Als ik niet leef, ga ik dood.


Ingesproken

raam

Wreedheid en angst geven elkander de hand. Honoré de Balzac (1799-1850)

Obscene, vuige woorden. Als vunzigheid een stem had, was ’t deze. De man die, anoniem, op ’t antwoordapparaat had ingesproken, zacht, fluisterend bijna, waardoor de onbetamelijkheden een extra misselijkmakende dimensie kreeg.

“Ik blijf doorgaan tot morgenochtend zes uur.” lispelde hij angstaanjagend. Ik voelde blinde woede — een ongekend gevoel. Ik drukte ’t apparaat uit.

Mijn moeder stond naast me.

“Hij bleef maar bellen.” zei ze zacht. “Ik heb de hele nacht geen oog dicht gedaan.”

[De laatste nachten legt m’n moeder de telefoon naast de haak. De enige manier om de gestoorde geest buiten te houden.]

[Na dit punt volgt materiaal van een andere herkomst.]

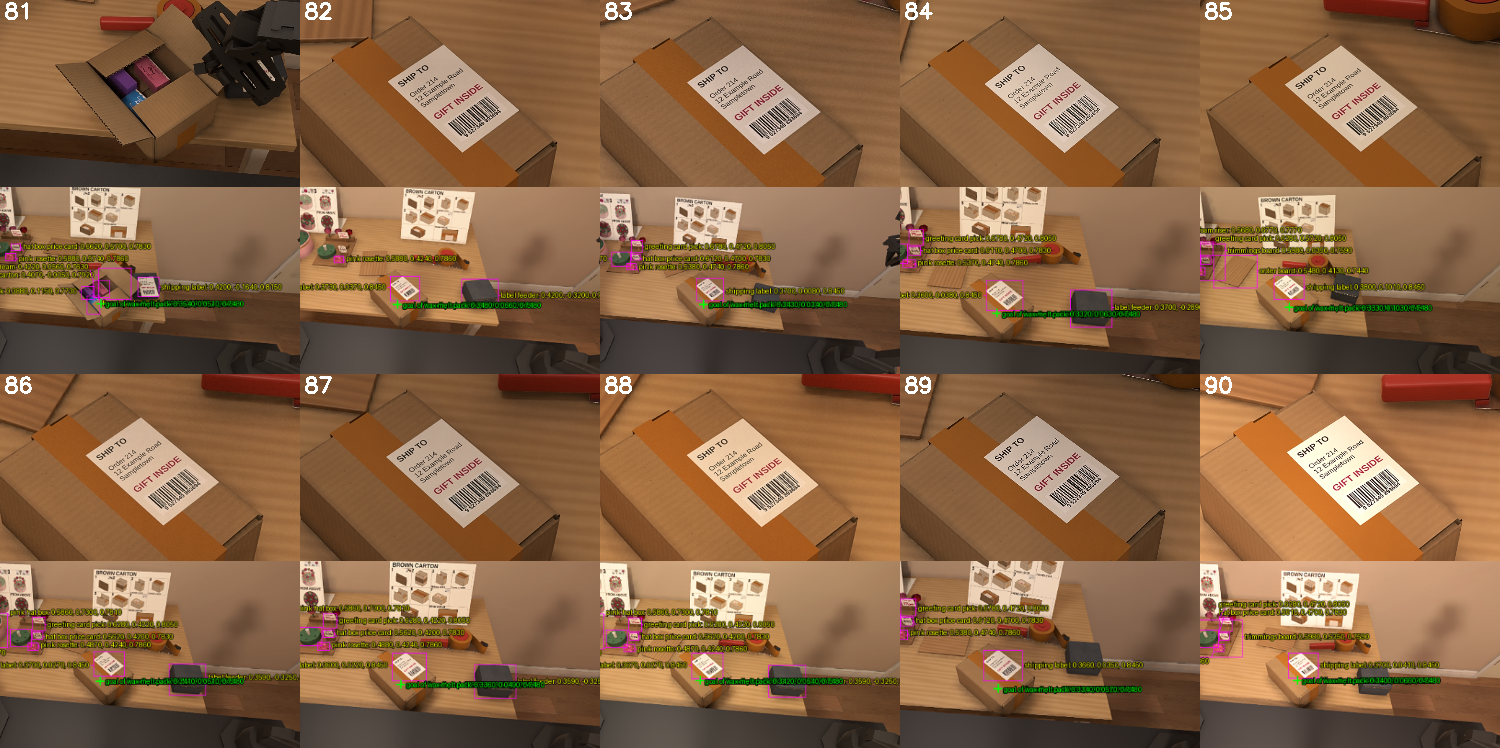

  1. Ik ben blij dat ik geen vaste telefoon heb. Dan heb je ook niet het gevoel dat mensen je privé-leven binnendringen.

  2. Je hoort er niet meer bij zonder stalker tegenwoordig.

  3. Can’t you help her and call the telephone-company
    that should be able to catch him ?

    1. Volgens mij mogen ze dat alleen maar op basis van een gerechtelijke uitspraak. Privacy wetgeving hè?

      Een fluitje naast de telefoon blijkt volgens collegae wel te helpen. Iedere keer als hij belt gewoon het fluitje gebruiken. Vind hij niet leuk, vooral zijn oren niet.

  4. Heb het (heel) vroeger ook gehad. Angstaanjagend…en nog kan ik niet precies benoemen waarom. Bah!

  5. Keihard op een (scheidsrechters)fluitje blazen wil nog wel eens helpen.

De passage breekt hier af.